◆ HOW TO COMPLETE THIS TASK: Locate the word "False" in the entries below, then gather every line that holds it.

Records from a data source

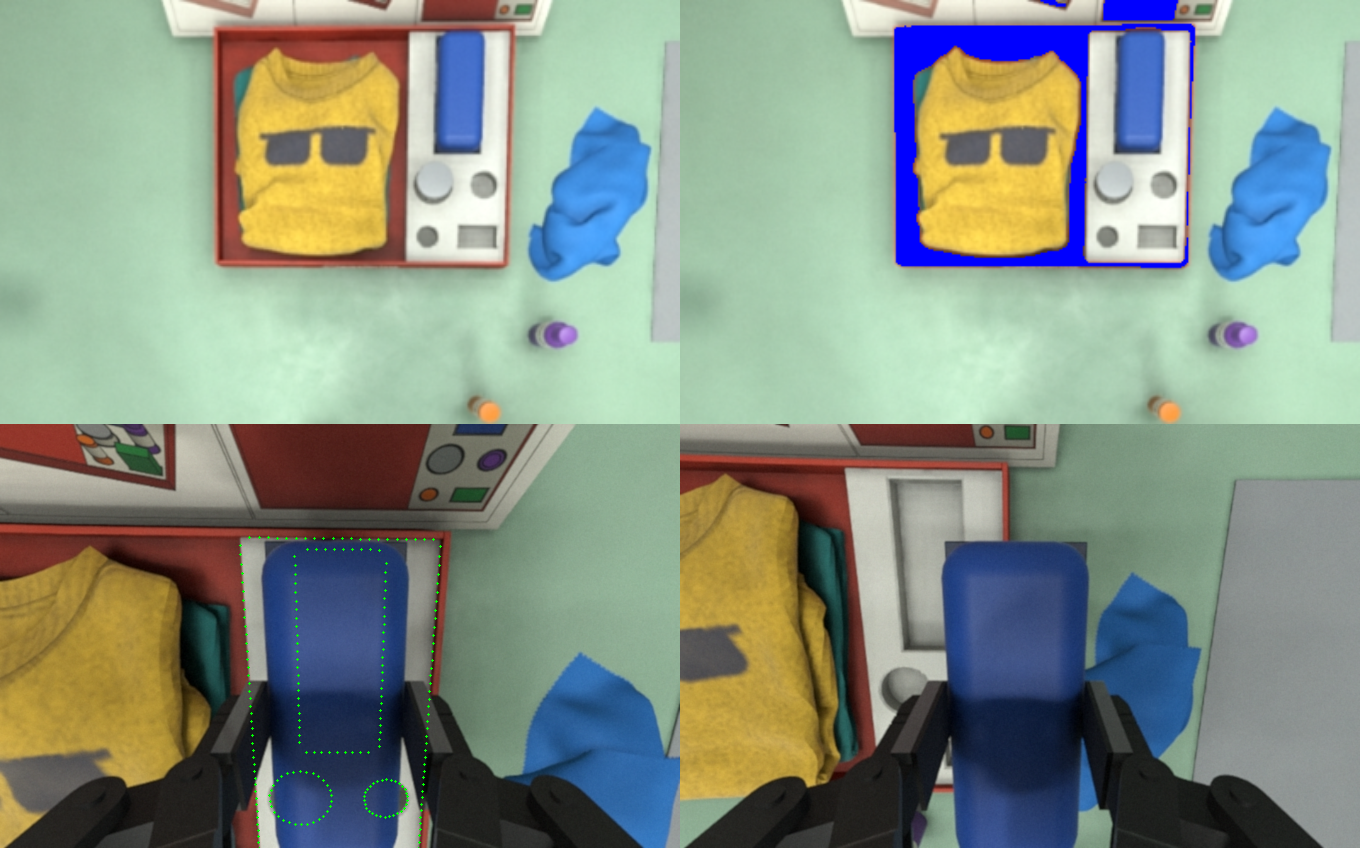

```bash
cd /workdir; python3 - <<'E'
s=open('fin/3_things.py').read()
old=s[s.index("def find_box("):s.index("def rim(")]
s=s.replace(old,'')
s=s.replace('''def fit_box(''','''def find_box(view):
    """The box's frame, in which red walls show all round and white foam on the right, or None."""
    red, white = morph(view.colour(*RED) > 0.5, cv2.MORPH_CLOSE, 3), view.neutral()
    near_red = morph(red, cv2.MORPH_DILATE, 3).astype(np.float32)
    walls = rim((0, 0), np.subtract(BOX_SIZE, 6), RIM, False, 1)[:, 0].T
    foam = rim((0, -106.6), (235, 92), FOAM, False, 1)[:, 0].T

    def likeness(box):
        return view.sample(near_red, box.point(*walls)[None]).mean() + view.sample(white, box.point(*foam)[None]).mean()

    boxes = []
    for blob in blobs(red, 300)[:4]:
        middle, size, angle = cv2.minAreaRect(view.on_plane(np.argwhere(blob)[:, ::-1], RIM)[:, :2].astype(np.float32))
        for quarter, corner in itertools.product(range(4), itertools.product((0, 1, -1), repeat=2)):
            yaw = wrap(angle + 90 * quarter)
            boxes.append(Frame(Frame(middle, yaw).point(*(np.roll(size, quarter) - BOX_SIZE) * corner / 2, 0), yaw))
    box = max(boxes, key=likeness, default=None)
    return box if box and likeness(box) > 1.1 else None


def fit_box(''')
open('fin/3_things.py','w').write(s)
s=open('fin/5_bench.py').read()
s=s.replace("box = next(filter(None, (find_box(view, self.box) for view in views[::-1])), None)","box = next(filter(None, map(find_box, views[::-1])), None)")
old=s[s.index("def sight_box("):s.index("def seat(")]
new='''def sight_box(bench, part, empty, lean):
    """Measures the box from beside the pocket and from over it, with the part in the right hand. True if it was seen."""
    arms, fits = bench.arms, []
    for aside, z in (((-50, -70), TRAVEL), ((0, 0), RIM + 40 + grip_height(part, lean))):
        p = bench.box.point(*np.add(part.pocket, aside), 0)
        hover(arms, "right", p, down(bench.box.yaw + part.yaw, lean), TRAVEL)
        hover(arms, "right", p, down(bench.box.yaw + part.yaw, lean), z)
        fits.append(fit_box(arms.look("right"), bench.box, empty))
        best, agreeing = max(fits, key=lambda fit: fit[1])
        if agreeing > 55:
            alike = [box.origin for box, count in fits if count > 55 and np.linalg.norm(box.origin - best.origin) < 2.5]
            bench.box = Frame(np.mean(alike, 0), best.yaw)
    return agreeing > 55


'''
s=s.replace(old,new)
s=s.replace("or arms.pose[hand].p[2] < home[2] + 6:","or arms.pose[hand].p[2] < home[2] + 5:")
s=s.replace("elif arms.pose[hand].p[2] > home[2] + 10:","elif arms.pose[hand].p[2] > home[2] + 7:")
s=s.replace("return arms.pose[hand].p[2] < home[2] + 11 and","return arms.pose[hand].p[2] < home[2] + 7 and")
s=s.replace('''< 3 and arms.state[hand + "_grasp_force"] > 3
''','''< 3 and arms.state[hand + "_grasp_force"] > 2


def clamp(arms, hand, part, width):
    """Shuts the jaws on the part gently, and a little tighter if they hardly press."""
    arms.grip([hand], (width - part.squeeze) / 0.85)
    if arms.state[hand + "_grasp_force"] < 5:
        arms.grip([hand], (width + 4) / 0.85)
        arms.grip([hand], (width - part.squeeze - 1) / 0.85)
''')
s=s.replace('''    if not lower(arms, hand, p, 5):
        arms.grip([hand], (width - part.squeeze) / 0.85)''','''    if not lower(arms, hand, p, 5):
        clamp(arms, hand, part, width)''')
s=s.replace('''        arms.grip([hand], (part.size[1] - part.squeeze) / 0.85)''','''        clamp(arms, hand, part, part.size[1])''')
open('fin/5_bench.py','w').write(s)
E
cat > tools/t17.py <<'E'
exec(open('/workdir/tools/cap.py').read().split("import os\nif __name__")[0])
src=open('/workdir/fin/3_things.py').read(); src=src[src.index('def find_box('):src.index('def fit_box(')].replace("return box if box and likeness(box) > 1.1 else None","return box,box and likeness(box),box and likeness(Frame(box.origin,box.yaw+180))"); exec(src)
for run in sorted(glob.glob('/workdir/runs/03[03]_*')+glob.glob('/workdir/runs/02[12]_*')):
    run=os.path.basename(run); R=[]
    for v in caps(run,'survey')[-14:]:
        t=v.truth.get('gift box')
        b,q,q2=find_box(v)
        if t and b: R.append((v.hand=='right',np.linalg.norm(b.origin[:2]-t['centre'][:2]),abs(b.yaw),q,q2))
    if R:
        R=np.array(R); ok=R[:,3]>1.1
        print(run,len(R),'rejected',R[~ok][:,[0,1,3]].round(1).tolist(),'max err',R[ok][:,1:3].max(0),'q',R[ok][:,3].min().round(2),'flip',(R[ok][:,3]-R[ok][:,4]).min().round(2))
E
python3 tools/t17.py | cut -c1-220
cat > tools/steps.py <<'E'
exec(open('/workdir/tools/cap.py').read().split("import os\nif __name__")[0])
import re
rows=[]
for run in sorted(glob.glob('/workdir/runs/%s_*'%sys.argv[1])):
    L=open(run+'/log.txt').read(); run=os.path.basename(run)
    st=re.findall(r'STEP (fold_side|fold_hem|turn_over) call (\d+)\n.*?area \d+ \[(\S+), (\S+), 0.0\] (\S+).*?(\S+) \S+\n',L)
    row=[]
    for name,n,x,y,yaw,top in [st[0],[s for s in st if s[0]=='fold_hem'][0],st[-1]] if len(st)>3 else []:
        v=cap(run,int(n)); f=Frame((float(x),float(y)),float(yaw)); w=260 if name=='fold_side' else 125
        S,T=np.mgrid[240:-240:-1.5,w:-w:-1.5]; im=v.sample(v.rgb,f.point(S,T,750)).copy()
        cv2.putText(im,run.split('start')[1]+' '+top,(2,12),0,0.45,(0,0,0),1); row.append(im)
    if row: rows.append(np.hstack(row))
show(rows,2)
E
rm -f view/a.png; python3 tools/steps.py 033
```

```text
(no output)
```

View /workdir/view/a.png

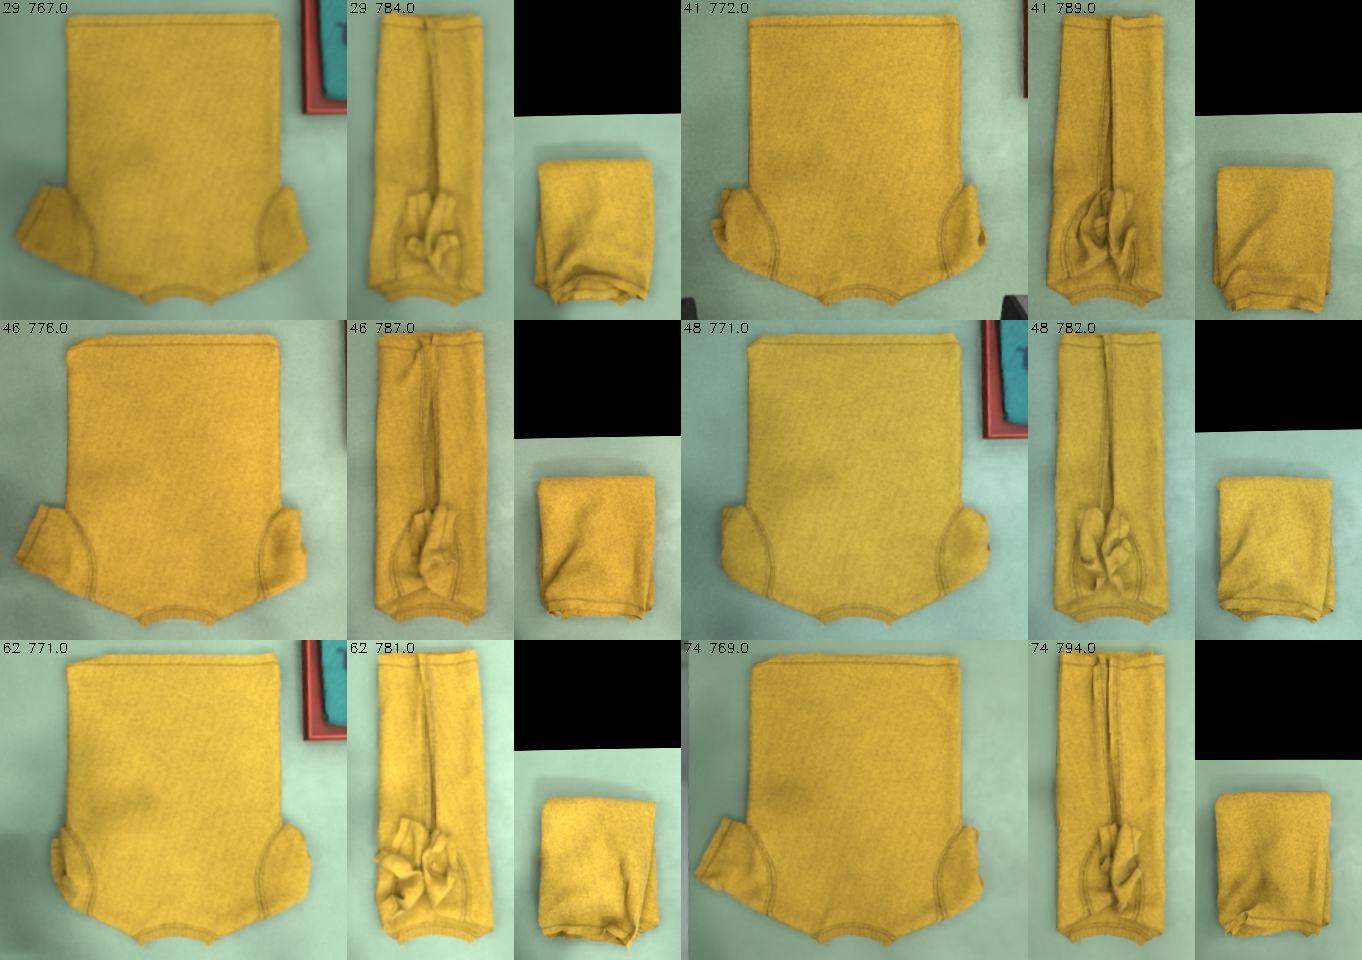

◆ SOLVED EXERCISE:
    walls = rim((0, 0), np.subtract(BOX_SIZE, 6), RIM, False, 1)[:, 0].T
    foam = rim((0, -106.6), (235, 92), FOAM, False, 1)[:, 0].T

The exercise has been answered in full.